Ever since I began my schooling I was frustrated by its failure to inspire me or demonstrate its importance. I didn't know what was most important, but I was sure it wasn't this. I had heard about the genocide of the Indians, witnessed the assassination of JFK, and lived through the Vietnam war. I asked about these and other things, but I was never told; these topics never came up in school. Every year I expected things to improve but they never did.
My classmates progressed from intimidated elementary school students assaulted by teachers, tests, and the pledge of allegiance, to compliant high school students accepting insipid explanations, eroded self-confidence, and hostile competition. By the time I got to middle school, I was seething and I began to take things into my own hands. This was the start of my search for wise counsel and a deeper understanding of education, the world, and myself.

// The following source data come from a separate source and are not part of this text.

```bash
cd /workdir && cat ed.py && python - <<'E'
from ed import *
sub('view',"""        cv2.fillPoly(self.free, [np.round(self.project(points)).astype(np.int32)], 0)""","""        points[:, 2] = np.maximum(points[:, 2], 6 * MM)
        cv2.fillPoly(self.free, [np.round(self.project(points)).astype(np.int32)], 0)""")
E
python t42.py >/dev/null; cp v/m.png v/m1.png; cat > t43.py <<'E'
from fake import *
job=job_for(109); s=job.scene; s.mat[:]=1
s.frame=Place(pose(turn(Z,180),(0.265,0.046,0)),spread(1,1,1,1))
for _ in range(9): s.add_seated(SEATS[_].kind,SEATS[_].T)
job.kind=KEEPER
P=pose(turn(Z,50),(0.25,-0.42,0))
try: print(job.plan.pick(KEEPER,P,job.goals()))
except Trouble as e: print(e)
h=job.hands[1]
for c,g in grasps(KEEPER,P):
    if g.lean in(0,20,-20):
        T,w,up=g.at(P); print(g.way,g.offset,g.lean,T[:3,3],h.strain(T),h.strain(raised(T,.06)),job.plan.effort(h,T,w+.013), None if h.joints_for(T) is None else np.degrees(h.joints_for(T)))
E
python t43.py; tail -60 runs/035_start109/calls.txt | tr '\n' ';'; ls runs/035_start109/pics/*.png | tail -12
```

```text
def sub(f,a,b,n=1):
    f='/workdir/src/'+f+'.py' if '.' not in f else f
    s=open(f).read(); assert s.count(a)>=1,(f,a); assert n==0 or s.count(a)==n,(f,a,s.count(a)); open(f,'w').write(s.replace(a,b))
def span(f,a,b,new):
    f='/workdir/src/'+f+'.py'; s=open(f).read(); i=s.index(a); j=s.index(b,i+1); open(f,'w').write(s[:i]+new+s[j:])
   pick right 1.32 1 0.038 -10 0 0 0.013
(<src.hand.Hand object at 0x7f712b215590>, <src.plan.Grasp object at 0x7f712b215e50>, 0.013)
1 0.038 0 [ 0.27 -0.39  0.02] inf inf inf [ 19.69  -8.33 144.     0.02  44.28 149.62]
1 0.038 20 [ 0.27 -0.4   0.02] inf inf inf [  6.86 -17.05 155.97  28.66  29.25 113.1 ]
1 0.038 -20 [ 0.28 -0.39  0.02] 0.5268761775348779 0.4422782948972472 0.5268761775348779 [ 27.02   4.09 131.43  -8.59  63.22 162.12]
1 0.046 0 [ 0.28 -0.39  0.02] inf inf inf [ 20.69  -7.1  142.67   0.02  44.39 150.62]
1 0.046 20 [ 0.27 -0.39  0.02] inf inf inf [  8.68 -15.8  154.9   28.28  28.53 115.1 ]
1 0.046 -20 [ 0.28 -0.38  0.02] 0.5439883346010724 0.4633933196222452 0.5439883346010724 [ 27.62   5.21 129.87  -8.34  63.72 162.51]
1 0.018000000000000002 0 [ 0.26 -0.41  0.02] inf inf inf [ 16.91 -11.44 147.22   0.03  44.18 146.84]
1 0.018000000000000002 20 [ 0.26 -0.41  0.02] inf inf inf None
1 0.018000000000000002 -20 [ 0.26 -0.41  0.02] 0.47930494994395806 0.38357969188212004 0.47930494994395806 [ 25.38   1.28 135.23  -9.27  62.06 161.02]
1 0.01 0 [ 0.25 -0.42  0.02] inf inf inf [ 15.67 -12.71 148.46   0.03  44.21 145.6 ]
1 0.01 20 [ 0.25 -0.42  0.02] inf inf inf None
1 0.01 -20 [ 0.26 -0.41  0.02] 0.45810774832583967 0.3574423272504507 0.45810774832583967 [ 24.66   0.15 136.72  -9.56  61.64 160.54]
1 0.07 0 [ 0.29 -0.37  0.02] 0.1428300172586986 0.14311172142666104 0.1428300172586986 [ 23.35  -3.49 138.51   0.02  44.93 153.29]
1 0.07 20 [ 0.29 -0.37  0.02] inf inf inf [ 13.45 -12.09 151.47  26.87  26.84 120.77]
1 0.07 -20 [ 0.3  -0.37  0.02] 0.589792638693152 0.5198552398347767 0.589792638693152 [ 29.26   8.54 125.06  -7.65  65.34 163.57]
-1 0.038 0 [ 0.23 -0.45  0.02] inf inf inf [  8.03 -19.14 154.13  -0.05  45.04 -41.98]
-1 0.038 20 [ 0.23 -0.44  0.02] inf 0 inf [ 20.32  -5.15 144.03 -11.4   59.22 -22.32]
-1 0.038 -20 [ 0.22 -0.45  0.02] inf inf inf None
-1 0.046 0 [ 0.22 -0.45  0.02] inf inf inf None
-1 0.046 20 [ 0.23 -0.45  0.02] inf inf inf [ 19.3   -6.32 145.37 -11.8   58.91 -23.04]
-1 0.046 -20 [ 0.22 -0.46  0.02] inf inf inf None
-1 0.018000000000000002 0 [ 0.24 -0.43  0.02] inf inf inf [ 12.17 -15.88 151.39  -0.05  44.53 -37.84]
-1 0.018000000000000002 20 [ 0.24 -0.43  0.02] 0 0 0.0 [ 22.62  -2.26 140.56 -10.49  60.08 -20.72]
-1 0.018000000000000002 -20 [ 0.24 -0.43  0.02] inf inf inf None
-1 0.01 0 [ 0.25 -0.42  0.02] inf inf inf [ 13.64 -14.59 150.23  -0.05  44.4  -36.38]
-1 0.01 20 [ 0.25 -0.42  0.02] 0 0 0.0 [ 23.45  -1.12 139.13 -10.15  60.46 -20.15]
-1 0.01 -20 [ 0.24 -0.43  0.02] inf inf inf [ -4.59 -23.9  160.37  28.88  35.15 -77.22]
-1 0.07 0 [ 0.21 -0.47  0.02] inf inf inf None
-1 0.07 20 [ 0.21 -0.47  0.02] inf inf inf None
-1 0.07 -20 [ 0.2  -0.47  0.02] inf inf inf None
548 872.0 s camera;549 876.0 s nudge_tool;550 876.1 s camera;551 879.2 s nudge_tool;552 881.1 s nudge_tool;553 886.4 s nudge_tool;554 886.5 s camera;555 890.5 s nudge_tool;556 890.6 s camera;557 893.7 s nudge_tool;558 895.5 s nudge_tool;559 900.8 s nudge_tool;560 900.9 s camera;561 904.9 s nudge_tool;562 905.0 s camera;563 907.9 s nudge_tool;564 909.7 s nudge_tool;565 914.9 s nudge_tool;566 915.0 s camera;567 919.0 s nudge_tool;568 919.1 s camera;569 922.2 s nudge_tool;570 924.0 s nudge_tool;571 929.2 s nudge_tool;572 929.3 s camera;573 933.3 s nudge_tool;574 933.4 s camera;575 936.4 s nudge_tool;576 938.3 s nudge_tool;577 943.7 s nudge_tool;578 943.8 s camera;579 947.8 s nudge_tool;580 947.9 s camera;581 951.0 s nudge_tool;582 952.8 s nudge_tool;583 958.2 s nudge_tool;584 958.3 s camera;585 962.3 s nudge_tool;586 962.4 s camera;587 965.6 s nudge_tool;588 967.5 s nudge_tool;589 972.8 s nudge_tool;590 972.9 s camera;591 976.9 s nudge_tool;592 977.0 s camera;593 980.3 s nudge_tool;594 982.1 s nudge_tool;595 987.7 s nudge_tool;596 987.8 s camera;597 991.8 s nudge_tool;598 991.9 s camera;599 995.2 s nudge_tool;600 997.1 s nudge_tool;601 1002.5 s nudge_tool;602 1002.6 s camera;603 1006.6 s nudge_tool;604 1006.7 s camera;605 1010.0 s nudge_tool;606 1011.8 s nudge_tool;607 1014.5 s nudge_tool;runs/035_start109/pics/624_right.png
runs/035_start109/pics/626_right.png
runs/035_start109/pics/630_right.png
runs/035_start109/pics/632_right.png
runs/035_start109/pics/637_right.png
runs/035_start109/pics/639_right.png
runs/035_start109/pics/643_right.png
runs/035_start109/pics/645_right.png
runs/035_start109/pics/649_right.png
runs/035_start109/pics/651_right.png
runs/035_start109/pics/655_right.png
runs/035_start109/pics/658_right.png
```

For six decades of education in dozens of fields--taught, mentored, enabled, and exploited--I have been asking the most interesting people I can find for answers to the question of meaning, growth, and change. I have returned to my most important mentors, classmates, partners, and their teachers, students, and children. I wanted answers that went to the root of inspiration and opportunity. What improves our lives?
In The Learning Project, thirty-five artists, athletes, tradesmen, soldiers, scientists, and politicians--teenagers, adults, and elders--describe their passages of inner change. One struggles with adolescence in a broken, immigrant family. Another trains to be an astronaut. A third learns craftsmanship from a grandfather who lived during the Civil War. These rites of passage echo a mythology going back thousands of years. In them are the secrets to growing our humanity.
This is not the sanitized version, reduced to self-help or buzzwords for business schools. These are not pigeonholed people or bedtime stories. They are fully textured, authentic rites of passage, unfiltered and unfolded by layers. Lives like ours: twisted, complex, uncertain, and in the process of being born. This is the story of our transformation and transcendence.